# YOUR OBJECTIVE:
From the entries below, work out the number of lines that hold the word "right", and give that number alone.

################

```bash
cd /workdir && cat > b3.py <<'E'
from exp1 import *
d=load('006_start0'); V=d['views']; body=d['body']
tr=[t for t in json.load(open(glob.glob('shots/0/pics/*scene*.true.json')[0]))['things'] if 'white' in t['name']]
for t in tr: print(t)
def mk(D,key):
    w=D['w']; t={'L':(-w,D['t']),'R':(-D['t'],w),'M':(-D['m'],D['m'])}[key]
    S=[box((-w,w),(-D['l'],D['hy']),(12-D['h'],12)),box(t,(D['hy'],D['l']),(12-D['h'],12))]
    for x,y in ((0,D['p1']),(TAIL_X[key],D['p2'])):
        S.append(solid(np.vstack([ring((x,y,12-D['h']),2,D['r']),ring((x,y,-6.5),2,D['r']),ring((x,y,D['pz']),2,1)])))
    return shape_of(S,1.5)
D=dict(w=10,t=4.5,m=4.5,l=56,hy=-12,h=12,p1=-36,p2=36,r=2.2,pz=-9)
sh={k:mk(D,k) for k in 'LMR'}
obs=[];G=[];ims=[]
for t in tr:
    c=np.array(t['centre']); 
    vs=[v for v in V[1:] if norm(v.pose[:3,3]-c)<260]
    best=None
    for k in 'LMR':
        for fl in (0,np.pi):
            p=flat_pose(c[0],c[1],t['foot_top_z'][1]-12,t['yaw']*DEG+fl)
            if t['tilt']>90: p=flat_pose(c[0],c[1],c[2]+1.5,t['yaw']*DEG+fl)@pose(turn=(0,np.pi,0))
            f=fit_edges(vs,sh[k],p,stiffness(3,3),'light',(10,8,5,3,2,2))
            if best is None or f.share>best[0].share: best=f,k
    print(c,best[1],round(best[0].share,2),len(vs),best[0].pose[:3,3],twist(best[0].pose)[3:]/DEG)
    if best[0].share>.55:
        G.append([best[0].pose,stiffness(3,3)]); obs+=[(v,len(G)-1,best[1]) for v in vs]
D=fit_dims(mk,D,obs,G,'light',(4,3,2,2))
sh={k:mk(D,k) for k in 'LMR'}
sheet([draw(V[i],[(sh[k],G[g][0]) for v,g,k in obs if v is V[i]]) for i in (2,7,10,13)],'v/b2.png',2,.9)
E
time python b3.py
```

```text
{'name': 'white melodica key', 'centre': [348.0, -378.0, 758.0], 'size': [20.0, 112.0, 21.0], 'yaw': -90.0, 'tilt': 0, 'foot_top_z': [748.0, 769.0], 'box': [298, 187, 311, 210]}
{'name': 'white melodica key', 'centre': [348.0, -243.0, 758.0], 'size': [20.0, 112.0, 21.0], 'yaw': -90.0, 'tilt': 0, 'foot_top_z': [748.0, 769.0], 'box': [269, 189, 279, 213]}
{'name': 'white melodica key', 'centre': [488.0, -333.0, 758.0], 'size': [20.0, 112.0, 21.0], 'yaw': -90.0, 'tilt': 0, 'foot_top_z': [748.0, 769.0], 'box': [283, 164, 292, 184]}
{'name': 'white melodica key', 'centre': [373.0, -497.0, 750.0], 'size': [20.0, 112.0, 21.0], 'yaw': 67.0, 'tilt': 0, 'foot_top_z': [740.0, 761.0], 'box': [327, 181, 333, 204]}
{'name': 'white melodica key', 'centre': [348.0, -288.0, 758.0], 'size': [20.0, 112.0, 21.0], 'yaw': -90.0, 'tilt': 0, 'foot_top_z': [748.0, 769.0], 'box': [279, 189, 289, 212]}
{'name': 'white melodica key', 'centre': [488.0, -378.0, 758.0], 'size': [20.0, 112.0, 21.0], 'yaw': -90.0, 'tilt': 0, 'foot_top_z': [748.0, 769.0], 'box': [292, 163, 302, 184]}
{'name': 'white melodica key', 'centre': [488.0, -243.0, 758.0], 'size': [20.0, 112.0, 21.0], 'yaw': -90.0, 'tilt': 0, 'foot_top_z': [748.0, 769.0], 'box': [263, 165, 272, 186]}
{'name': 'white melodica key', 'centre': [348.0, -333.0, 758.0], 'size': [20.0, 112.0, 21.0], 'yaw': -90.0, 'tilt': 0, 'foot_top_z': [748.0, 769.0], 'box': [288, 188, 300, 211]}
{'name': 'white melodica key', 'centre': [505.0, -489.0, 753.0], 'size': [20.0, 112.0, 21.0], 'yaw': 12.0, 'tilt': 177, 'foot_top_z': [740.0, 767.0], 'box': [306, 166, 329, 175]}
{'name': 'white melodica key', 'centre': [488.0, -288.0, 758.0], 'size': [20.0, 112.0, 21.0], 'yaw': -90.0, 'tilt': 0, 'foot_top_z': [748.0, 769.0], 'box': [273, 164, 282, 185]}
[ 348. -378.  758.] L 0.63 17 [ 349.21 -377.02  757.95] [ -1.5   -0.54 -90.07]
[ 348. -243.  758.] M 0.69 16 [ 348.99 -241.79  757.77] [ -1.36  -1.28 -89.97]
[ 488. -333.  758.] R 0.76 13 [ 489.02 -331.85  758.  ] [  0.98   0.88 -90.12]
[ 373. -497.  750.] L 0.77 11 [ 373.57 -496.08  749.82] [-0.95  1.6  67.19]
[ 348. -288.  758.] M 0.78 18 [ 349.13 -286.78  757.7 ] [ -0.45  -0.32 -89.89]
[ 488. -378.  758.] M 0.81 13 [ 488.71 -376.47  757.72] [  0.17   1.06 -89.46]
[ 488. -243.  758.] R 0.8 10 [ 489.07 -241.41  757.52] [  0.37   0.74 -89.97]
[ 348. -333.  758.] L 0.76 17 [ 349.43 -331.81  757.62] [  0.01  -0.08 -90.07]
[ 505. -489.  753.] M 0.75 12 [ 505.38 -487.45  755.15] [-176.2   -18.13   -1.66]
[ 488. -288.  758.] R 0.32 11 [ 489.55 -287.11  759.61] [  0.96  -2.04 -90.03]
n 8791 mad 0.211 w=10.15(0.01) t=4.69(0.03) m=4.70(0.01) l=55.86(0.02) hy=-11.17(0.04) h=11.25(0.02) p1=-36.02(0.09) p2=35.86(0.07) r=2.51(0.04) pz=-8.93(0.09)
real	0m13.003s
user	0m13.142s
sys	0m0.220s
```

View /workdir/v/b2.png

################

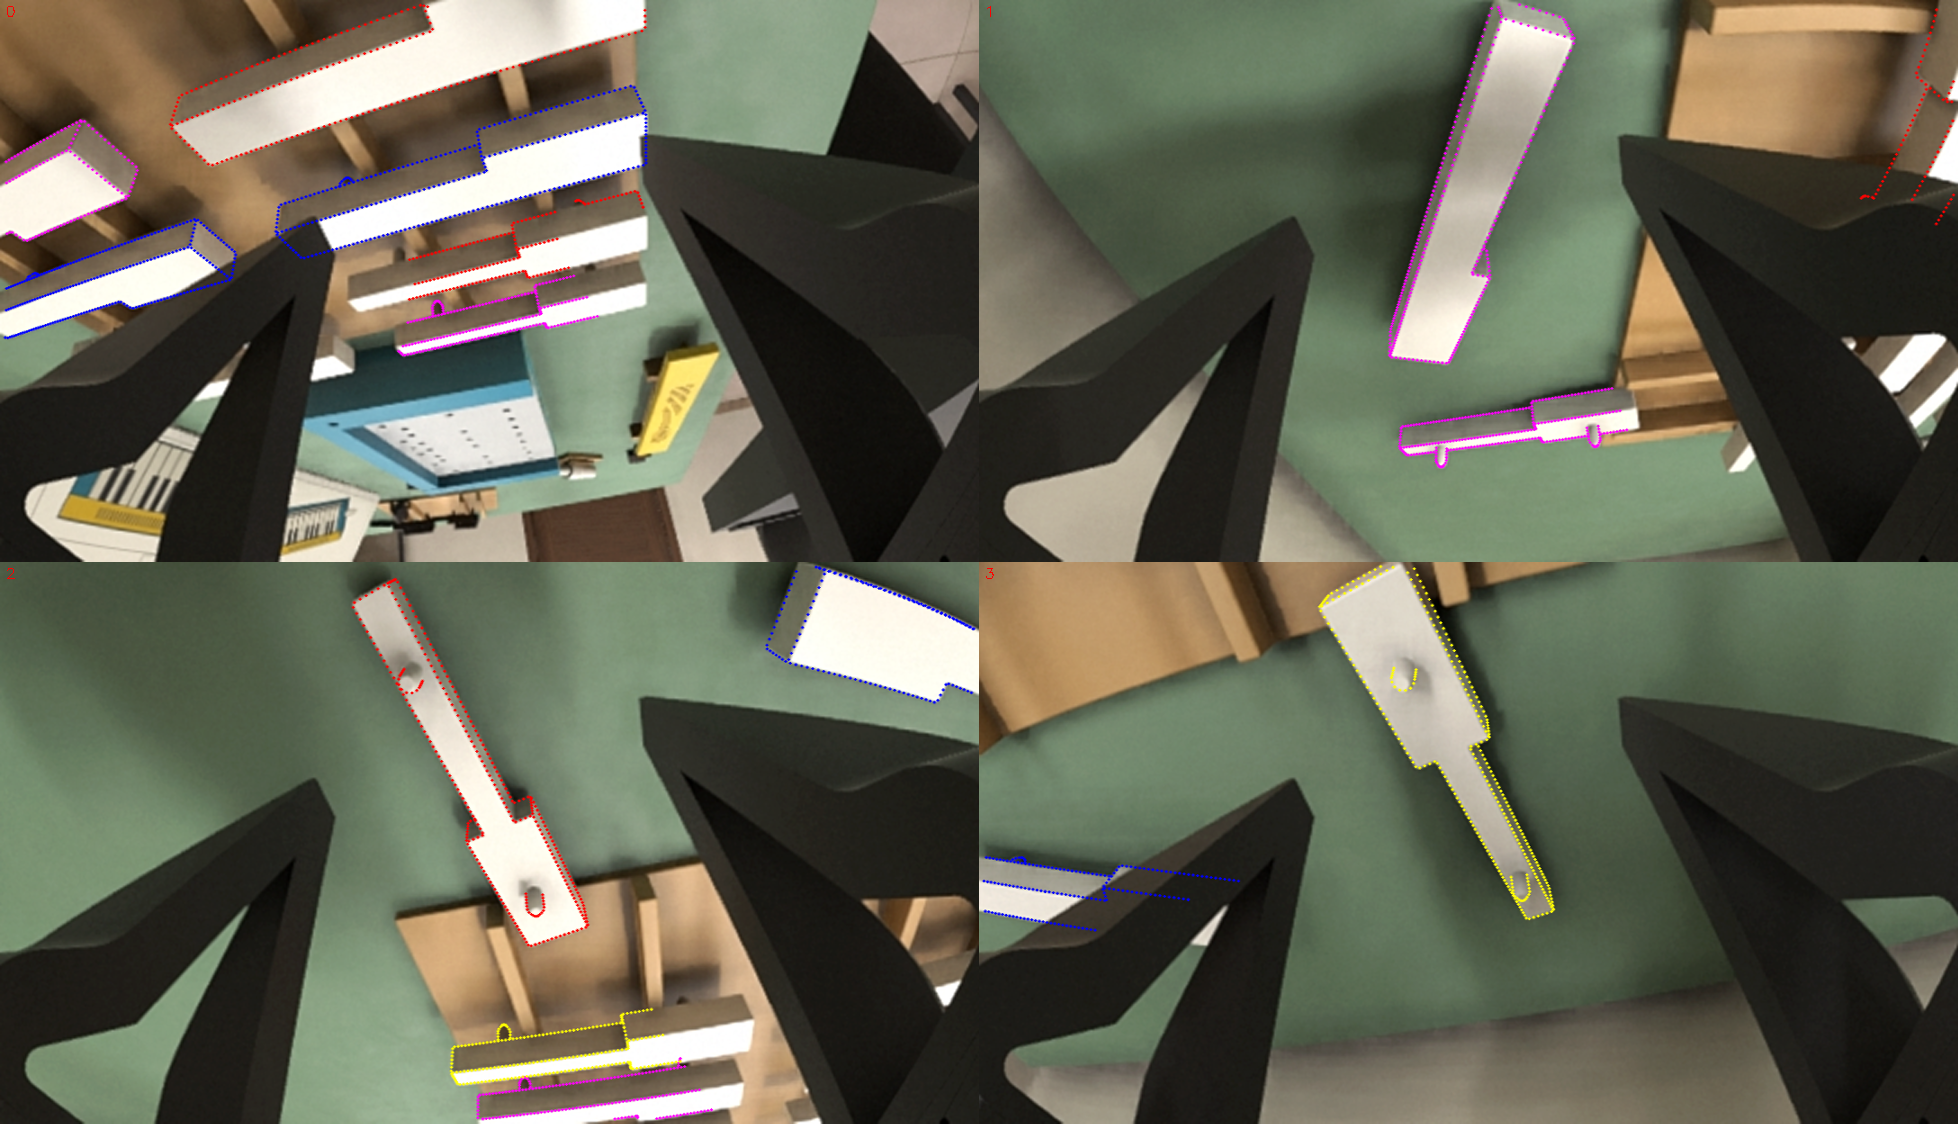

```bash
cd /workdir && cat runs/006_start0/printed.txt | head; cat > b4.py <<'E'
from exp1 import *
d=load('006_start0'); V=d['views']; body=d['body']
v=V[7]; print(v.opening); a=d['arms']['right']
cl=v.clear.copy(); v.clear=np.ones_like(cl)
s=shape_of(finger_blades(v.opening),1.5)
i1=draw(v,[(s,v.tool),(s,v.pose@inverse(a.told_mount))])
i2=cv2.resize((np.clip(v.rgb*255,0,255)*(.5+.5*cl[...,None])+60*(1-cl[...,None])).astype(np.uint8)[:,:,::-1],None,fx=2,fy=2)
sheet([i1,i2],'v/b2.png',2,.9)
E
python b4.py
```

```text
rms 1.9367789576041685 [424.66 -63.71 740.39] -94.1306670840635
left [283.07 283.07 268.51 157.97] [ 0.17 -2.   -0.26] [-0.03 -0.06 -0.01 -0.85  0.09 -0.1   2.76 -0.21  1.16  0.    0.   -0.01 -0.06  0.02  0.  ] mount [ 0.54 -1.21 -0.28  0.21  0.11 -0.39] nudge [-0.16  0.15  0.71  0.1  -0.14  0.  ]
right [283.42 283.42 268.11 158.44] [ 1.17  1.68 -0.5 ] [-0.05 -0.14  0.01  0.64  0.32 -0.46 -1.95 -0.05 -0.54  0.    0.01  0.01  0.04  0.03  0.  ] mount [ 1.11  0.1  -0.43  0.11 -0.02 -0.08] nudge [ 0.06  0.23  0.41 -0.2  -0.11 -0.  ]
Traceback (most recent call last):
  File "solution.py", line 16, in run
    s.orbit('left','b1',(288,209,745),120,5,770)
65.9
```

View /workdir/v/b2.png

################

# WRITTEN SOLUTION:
2